Two Modes of Hook Integration

1. Config-Based Hooks (CLI)

Define shell commands in your ~/.autohand/config.json that run automatically on lifecycle events. These hooks run in your local shell environment.

2. JSON-RPC 2.0 Notifications (IDE Integration)

When running in RPC mode (VS Code, Zed, etc.), hook events are also emitted as JSON-RPC 2.0 notifications that IDE extensions can subscribe to.


Hook Events

EventWhen FiredContext Available
pre-toolBefore a tool begins executiontool name, args, toolCallId
post-toolAfter a tool completestool name, success, duration, output
file-modifiedWhen a file is created, modified, or deletedfile path, change type
pre-promptBefore sending instruction to LLMinstruction, mentioned files
stopAfter agent finishes responding (turn complete)tokens used, tool calls count, duration
session-startWhen a session beginssession type (startup/resume/clear)
session-endWhen a session endsreason (quit/clear/exit/error), duration
session-errorWhen an error occurserror message, code, context
subagent-stopWhen a subagent finishes executionsubagent id, name, type, success, duration
permission-requestBefore showing permission dialogtool, path, permission type
notificationWhen a notification is sent to usernotification type, message

Note: post-response is an alias for stop for backward compatibility.


Configuration

Basic Structure

{
  "hooks": {
    "enabled": true,
    "hooks": [
      {
        "event": "pre-tool",
        "command": "echo \"Running tool: $HOOK_TOOL\" >> ~/.autohand/hooks.log",
        "description": "Log all tool executions",
        "enabled": true
      }
    ]
  }
}

Hook Definition Properties

PropertyTypeRequiredDescription
eventstringYesEvent to hook into (see events table)
commandstringYesShell command to execute
descriptionstringNoDescription shown in /hooks display
enabledbooleanNoWhether hook is active (default: true)
timeoutnumberNoTimeout in ms (default: 5000)
asyncbooleanNoRun without blocking (default: false)
matcherstringNoRegex pattern to filter events
filterobjectNoFilter to specific tools or paths

Filter Object

Limit when a hook fires using filters:

{
  "filter": {
    "tool": ["run_command", "write_file"],
    "path": ["src/**/*.ts", "lib/**/*.js"]
  }
}
  • tool: Array of tool names.
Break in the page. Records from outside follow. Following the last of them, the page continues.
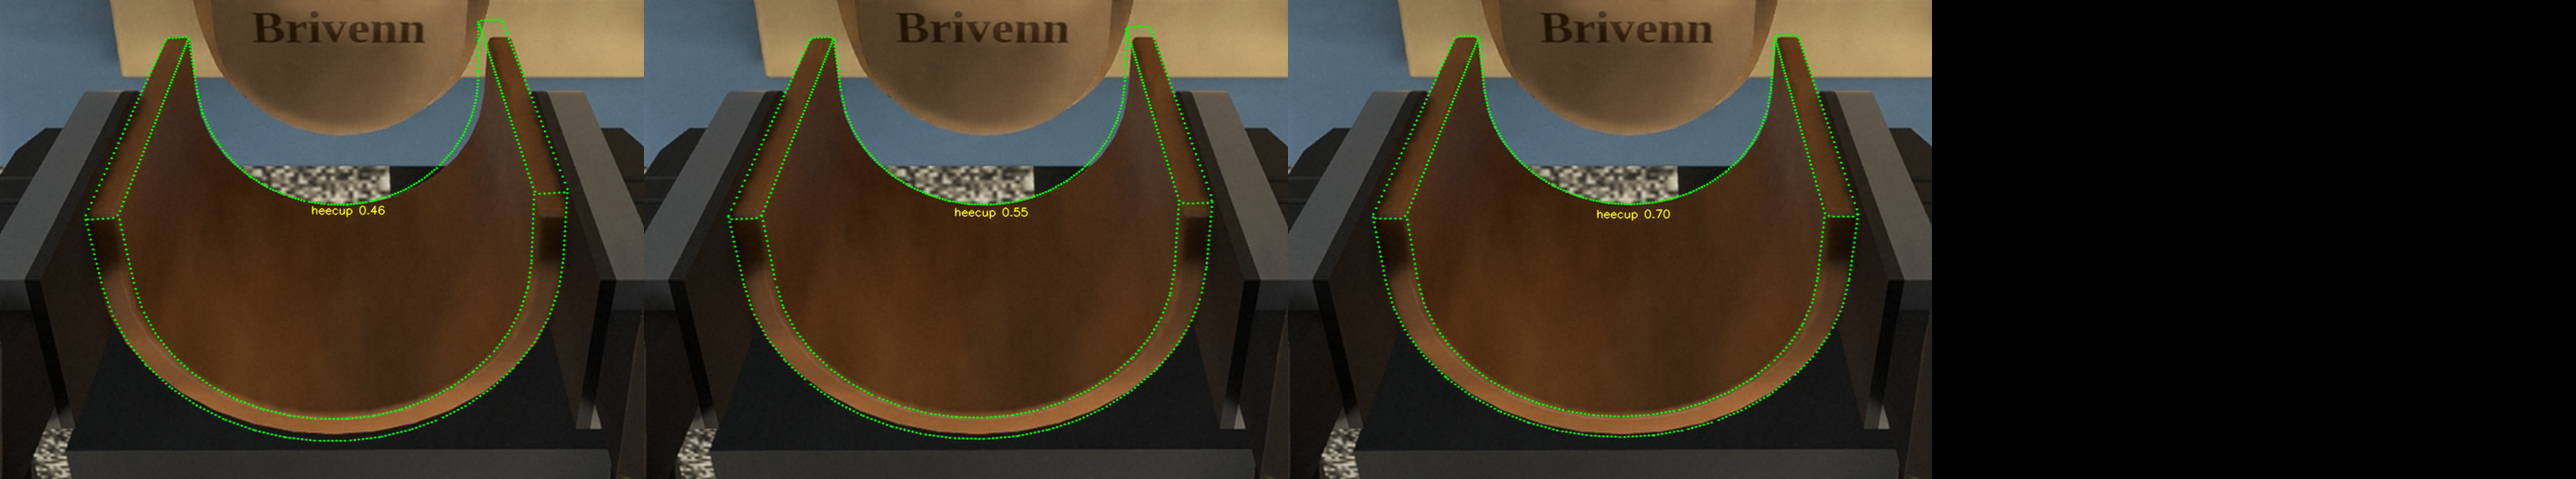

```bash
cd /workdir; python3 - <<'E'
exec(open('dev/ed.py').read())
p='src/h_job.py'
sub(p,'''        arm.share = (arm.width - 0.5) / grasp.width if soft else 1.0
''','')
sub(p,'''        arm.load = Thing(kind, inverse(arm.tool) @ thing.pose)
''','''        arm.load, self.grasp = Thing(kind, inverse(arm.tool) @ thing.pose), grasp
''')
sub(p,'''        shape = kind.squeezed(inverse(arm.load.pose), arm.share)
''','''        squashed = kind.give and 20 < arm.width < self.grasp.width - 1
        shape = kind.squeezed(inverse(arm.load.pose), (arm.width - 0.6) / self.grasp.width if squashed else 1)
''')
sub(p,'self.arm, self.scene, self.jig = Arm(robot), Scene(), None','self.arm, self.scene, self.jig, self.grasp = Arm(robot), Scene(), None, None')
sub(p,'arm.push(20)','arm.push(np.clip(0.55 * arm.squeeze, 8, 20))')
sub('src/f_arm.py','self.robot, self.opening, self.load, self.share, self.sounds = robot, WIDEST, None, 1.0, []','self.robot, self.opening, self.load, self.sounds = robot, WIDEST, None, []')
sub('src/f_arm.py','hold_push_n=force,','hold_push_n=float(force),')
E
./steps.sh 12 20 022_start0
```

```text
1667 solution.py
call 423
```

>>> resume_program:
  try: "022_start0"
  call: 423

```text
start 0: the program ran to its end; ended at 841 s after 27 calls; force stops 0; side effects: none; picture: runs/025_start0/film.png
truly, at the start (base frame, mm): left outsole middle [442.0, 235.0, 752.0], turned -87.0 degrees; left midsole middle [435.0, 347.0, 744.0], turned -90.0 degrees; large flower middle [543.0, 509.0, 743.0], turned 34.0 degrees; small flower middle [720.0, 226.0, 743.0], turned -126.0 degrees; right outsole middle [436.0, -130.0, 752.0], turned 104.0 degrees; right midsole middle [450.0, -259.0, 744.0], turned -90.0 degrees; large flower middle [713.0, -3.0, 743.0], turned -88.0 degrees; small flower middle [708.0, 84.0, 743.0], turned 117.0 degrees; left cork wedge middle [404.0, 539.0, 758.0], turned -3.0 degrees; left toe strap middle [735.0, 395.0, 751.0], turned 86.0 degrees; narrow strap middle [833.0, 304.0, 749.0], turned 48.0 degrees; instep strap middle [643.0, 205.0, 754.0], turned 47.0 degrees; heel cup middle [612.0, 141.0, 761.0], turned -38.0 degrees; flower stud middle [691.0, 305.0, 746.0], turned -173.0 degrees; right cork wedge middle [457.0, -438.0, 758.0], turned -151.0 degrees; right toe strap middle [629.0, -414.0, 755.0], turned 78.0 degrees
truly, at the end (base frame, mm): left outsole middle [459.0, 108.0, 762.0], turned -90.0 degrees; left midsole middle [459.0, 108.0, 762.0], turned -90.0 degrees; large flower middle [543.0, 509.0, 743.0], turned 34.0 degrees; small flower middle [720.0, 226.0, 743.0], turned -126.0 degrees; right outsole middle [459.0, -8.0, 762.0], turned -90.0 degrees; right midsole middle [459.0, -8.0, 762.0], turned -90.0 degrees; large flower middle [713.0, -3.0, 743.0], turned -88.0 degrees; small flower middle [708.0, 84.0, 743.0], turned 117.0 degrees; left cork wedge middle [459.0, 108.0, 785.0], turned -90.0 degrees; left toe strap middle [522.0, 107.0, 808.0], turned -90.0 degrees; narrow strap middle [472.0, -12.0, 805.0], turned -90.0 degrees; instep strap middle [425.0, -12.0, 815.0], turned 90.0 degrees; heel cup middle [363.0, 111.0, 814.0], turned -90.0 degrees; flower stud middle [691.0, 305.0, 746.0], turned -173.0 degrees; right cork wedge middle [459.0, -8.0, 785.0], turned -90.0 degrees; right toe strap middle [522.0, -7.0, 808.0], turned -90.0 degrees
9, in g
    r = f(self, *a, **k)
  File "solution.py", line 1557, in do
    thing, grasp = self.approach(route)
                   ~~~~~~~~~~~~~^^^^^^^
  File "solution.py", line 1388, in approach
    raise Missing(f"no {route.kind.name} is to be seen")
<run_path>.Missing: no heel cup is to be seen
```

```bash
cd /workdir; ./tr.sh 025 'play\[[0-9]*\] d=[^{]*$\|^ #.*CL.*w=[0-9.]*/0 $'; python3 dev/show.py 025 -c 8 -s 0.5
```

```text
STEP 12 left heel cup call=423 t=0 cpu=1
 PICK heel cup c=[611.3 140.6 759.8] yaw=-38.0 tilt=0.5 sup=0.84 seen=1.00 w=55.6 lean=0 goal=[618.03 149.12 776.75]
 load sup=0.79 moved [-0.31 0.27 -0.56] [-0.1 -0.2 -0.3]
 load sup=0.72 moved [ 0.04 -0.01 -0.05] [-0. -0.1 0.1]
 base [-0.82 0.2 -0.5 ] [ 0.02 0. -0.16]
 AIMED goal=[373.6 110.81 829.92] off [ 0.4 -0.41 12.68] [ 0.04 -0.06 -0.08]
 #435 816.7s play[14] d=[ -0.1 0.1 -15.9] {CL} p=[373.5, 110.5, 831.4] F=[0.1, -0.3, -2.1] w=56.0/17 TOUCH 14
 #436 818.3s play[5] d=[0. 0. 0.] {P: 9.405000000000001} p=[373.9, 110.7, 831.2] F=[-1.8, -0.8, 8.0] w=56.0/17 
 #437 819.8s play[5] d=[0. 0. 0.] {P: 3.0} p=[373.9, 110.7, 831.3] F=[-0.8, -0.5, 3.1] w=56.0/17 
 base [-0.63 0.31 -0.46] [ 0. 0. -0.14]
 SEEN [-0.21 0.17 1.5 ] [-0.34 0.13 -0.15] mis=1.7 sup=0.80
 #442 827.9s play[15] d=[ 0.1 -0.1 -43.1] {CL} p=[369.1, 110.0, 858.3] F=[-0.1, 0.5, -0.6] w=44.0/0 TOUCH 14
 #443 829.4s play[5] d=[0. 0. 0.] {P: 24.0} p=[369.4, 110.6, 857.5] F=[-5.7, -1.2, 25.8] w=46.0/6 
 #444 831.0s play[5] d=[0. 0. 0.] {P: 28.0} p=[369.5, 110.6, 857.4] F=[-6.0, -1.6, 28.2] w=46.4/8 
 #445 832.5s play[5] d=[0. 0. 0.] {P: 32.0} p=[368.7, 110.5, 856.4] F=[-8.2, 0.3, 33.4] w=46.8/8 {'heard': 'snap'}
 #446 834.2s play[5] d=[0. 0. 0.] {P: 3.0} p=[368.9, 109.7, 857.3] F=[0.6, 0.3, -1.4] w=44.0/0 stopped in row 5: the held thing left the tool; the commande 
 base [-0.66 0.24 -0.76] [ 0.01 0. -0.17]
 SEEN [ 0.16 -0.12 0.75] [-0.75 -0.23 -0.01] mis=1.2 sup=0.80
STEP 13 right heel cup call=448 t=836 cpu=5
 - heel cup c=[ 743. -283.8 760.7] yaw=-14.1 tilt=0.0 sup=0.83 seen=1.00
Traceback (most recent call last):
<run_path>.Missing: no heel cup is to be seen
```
Hook only fires for these tools.
  • path: Array of glob patterns. Hook only fires for matching file paths.

Matcher (Regex Filtering)

Use the matcher property to filter events using regex patterns:

{
  "event": "pre-tool",
  "command": "./log-dangerous.sh",
  "matcher": "^(run_command|delete_path)$",
  "description": "Log only dangerous tool calls"
}

What the matcher matches against depends on the event type:

EventMatcher Matches Against
pre-tool, post-toolTool name
permission-requestTool name
notificationNotification type
session-startSession type (startup/resume/clear)
session-endEnd reason (quit/clear/exit/error)
subagent-stopSubagent type

JSON Input (stdin)

Hooks receive context as JSON via stdin, in addition to environment variables. This allows for more complex data handling:

#!/bin/bash
# Hook script that reads JSON input
INPUT=$(cat)
TOOL_NAME=$(echo "$INPUT" | jq -r '.tool_name')
TOOL_ARGS=$(echo "$INPUT" | jq -r '.tool_input')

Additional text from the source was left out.